Combinar entre si antes da apresentação, truques que costumam utilizar, atraso de tempo na transmissão... a jornalista garante que o casal não tem um segredo muito eficaz. ''Para não aparecer o 'delay', contamos quatro segundos numa frase de traz para a frente e começamos a falar. Por exemplo: se ele fala 'Boa noite, Fátima, como estão as coisas na Alemanha?' Na hora em que ele diz o 'boa', já começo a falar. Assim não aparece o buraco de tempo entre nós''. O que ela ainda não sabe é o diferencial que pretende imprimir nessa cobertura. ''As minhas pautas visam sempre mostrar que esses jogadores tão idolatrados e cheios de responsabilidade, que têm um compromisso tão grande com o país inteiro, são criaturas comuns. Tento mostrar alguns aspectos dessas pessoas que sofrem tanta pressão.

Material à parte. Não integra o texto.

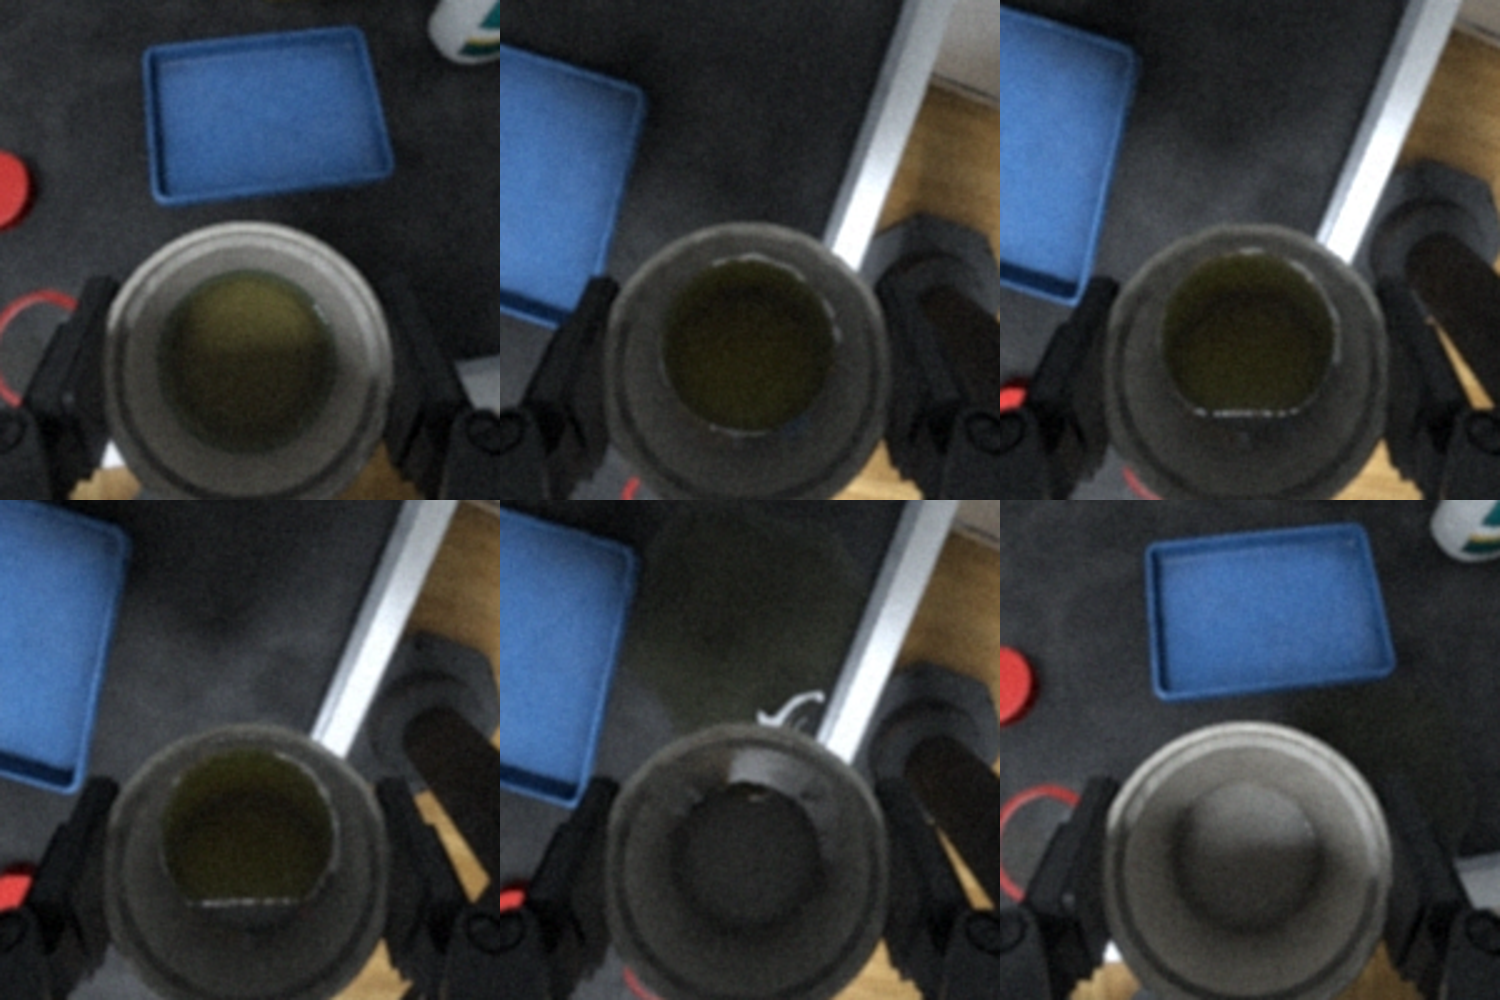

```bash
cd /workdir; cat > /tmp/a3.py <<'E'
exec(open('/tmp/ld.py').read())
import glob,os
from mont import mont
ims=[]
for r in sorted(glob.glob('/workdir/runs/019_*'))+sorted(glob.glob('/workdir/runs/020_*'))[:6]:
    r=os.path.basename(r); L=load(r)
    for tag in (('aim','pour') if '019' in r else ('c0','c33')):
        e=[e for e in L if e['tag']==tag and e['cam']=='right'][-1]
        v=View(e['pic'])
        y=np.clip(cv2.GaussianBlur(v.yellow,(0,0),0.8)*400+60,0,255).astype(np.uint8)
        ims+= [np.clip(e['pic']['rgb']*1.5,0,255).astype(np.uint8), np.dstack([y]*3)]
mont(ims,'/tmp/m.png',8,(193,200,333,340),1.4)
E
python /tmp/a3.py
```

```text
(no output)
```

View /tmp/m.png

As perguntas acabam indo por um caminho que não é sobre o futebol do dia-a-dia, porque temos uma equipe no esporte que faz isso diariamente. O legal é isso! Como a gente poderia imaginar que o Ronaldo iria fazer aquele cabelo de Cascão daquela vez? Quando eu o vi, a pauta já estava ali (risos). O que vai rolar eu não sei, mas busco sempre uma visão feminina, mostrar pessoas que estão vivendo um período único, mágico, que elas lutaram muito para estar ali''.
Quanto a representar o universo feminino, o olhar de uma mulher nessa cobertura, Fátima acha legal, mas não é só isso. ''O que senti de mais bacana na última Copa é que as mulheres me diziam que era possível entender de futebol, que não era tão complicado assim. Achei maravilhoso elas me dizerem que gostavam e curtiam assistir aos comentários depois dos jogos quando eu debatia. Em geral, as mulheres costumam abrir mão disso. Elas adoram ver o jogo, torcem à beça, são apaixonadas pela seleção. Mas depois dos jogos, apenas os maridos costumam assistir aos debates. Teve muito o efeito surpresa porque as pessoas não imaginavam que eu gostava de falar disso. O mais legal é saber que o público feminino se sente representado. Nesse momento, as mulheres que são obrigadas a ver futebol porque o marido adora, que tem a peladinha sagrada do marido uma vez por semana, se harmonizam. Muita gente me dizia 'eu concordava com as suas opiniões e entendia o que você queria dizer'. Isso é muito gratificante''.
O preço da fama Fátima Bernardes convive com um dilema diário. Apesar da notícia sempre ter de se destacar à frente do jornalista, a apresentadora costuma estar tão em evidência quanto a protagonista da novela das oito do momento. A primeira vez que se surpreendeu com a popularidade foi quando teve de dar seu primeiro autógrafo. Foi no início de sua carreira na Globo do Rio de Janeiro, como repórter no jornal local, em 1987. Na ocasião, Fátima jura que chegou a levar um susto. ''Lembro até hoje de uma moça com uma criança. Eu dizia que não era artista, mas ela insistia que tinha me visto na tevê'', recorda.
Mesmo assim, Fátima garante que lida muito bem com o assédio. Há oito anos na bancada do jornal das 8, a jornalista ainda enfrenta algumas saias justas e precisa policiar suas atitudes sempre que está em público. ''O fato de ser a apresentadora do Jornal Nacional também tem desconfortos. Não posso dar uma bronca num filho no meio da rua'', exemplifica, com um acelerado gestual.
Mãe dos trigêmeos Vinícius, Laura e Beatriz, de 8 anos, a jornalista ressalta que também aproveita sua superexposição para dar exemplos aos filhos, principalmente em relação à carreira. Apesar da pouca idade do trio, ela costuma conversar com os filhos sobre a importância de se ter uma relação de harmonia com o trabalho. ''A todo momento digo que gosto muito do que faço e que vou passar 40 dias fora trabalhando na profissão que eu escolhi. Isso é muito saudável'', pondera.